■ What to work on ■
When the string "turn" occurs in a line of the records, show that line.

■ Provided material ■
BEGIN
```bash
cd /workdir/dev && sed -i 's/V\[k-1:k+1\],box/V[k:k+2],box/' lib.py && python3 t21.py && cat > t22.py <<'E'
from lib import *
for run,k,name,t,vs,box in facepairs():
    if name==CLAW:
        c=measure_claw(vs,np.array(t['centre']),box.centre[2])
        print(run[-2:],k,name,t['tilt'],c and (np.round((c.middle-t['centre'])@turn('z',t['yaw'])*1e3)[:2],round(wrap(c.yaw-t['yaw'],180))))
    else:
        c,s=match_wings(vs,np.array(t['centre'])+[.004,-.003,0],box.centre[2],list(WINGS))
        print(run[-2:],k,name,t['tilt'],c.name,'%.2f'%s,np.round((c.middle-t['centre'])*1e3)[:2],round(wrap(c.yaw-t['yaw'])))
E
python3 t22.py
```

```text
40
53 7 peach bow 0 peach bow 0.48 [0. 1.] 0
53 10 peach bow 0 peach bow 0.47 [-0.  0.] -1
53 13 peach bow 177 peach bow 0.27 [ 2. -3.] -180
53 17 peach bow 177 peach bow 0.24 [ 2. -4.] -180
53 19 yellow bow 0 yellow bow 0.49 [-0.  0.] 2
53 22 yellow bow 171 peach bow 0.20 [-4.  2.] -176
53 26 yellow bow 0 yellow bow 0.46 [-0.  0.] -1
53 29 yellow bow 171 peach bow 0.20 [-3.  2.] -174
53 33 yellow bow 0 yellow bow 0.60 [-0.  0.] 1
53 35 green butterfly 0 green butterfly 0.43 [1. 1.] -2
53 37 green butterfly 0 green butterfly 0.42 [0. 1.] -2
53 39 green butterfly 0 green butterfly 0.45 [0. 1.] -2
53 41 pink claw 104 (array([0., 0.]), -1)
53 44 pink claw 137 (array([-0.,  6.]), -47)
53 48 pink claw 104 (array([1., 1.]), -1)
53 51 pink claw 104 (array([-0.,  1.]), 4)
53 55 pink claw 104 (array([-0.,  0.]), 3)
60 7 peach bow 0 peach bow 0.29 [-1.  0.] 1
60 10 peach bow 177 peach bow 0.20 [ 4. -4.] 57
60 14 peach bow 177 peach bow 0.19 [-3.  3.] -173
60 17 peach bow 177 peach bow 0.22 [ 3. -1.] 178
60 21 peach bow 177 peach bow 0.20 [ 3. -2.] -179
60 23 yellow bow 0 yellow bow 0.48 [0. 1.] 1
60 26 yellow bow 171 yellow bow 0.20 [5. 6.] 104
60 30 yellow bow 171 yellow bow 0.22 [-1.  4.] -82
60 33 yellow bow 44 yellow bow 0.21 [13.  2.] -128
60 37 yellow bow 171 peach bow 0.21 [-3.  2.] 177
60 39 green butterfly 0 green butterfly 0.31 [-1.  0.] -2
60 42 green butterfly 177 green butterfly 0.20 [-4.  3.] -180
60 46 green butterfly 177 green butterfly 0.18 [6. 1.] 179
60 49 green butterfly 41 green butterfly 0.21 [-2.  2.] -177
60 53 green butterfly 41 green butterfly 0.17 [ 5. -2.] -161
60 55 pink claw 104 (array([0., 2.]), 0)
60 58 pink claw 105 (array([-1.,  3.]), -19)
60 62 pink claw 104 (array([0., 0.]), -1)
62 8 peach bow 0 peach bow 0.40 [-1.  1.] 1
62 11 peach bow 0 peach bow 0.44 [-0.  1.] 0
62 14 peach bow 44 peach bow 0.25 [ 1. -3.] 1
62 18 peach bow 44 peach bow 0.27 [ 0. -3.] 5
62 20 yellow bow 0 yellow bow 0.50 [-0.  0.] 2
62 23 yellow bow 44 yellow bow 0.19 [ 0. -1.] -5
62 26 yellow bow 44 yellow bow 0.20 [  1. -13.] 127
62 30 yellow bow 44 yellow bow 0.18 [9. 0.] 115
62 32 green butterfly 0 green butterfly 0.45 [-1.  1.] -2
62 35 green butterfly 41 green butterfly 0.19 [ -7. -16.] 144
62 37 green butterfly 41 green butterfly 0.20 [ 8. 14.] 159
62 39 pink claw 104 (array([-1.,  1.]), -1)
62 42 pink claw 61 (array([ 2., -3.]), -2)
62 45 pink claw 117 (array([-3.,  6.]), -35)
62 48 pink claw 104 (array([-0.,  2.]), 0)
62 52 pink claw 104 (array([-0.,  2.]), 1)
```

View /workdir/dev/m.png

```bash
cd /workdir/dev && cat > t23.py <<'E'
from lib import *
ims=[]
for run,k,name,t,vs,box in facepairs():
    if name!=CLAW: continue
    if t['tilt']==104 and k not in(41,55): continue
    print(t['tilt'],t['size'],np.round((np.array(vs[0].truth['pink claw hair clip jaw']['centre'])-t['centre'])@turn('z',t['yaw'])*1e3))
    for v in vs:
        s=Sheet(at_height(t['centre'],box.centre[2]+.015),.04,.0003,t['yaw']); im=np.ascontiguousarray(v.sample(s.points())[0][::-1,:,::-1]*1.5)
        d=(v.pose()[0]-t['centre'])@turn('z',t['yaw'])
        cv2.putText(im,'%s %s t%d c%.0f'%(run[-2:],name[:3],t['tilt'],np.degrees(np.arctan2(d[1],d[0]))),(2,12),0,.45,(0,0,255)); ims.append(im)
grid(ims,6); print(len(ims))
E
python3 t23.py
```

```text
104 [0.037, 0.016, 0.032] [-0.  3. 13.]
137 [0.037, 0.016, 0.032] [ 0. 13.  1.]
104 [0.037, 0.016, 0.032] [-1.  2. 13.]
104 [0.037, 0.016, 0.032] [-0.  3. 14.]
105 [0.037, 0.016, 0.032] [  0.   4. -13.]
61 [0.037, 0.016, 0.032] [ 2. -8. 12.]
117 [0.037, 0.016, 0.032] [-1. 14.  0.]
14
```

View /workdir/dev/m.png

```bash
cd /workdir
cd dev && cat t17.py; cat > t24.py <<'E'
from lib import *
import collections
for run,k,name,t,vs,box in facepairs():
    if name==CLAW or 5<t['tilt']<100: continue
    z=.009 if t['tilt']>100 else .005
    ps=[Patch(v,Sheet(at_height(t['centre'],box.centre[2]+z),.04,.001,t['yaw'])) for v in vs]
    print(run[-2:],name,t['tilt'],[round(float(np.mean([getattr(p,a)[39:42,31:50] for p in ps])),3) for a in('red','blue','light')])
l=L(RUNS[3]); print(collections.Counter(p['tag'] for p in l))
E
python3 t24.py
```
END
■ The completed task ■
        print(run[-2:],k,name,t['tilt'],c and (np.round((c.middle-t['centre'])@turn('z',t['yaw'])*1e3)[:2],round(wrap(c.yaw-t['yaw'],180))))
    print(t['tilt'],t['size'],np.round((np.array(vs[0].truth['pink claw hair clip jaw']['centre'])-t['centre'])@turn('z',t['yaw'])*1e3))
        d=(v.pose()[0]-t['centre'])@turn('z',t['yaw'])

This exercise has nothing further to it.